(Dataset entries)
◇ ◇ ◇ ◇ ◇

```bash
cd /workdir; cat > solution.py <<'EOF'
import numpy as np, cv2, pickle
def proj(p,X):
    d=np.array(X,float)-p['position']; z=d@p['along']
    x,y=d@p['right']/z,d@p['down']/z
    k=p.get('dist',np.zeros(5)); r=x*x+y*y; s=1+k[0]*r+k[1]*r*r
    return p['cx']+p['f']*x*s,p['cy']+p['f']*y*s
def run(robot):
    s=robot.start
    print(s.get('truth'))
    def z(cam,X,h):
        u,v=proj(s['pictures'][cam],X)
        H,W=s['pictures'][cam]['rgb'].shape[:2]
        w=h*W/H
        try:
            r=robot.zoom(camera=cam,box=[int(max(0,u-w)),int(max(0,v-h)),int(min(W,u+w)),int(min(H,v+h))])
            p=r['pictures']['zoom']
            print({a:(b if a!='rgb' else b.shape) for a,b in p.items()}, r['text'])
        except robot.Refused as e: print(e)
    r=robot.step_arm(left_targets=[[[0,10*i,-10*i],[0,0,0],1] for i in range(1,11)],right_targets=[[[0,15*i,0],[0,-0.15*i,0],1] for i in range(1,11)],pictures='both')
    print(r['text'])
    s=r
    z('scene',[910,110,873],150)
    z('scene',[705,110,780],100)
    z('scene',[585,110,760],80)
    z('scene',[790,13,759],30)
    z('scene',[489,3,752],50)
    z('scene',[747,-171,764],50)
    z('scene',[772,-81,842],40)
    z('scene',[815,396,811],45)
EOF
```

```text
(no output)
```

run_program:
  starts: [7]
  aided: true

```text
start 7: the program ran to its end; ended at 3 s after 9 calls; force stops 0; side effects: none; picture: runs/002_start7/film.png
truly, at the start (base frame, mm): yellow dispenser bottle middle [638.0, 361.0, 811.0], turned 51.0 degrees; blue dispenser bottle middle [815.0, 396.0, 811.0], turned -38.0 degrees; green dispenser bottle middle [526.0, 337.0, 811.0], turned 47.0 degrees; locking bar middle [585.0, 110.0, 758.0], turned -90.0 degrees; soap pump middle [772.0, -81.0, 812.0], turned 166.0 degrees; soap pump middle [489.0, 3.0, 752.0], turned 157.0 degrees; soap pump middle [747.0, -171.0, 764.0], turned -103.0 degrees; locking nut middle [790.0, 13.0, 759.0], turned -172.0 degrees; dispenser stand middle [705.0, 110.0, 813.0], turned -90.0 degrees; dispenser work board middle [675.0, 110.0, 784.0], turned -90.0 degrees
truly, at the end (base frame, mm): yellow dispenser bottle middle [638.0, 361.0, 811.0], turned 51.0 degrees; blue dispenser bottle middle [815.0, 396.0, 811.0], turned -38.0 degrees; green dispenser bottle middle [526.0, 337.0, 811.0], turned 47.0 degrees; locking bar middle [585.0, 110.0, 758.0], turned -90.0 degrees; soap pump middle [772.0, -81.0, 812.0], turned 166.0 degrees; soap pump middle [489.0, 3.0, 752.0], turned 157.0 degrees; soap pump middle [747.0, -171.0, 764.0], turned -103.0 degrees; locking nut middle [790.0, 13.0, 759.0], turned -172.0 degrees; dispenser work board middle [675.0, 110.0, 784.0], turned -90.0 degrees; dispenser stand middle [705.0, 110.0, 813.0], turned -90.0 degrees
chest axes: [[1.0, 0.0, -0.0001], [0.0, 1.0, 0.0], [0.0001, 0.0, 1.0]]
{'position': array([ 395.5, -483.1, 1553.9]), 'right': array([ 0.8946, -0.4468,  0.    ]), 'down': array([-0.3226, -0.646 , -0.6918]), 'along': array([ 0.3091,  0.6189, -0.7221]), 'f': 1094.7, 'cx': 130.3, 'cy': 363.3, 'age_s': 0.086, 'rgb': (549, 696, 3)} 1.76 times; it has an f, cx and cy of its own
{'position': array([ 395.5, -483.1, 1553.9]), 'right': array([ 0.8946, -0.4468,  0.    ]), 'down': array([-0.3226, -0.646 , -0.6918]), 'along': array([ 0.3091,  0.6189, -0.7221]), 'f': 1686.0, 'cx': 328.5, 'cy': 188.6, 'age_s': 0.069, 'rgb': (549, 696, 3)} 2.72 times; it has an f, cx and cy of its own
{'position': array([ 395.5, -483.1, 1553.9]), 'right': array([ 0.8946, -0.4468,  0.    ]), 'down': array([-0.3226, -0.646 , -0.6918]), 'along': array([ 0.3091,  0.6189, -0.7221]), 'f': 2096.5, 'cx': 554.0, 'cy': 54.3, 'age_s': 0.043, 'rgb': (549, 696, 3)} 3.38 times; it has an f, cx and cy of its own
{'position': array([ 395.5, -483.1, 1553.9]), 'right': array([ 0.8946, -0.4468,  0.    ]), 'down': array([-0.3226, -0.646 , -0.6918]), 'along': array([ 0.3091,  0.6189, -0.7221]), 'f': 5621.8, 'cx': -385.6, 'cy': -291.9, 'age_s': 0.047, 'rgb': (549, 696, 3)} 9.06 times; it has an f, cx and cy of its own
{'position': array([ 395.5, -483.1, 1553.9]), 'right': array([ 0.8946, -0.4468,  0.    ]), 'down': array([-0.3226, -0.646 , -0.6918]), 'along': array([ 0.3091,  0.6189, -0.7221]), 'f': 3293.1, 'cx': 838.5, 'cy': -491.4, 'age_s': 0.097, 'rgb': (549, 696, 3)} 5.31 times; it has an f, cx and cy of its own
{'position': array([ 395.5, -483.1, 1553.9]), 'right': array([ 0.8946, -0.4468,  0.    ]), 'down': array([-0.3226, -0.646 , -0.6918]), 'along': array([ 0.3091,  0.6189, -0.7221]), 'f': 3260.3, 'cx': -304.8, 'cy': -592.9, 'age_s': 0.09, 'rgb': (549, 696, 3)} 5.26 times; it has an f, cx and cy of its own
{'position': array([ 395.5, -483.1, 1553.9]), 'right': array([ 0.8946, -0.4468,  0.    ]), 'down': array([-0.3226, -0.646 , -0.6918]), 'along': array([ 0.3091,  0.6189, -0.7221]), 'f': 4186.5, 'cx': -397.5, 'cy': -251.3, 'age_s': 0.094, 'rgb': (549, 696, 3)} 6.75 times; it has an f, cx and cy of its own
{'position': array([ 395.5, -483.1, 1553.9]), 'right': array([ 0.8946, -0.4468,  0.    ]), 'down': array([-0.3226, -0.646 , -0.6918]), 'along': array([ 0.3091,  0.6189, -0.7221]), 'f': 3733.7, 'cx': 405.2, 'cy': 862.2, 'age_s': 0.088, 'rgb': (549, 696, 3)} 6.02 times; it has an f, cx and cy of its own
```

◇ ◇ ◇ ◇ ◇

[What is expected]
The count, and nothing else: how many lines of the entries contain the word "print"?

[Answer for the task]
4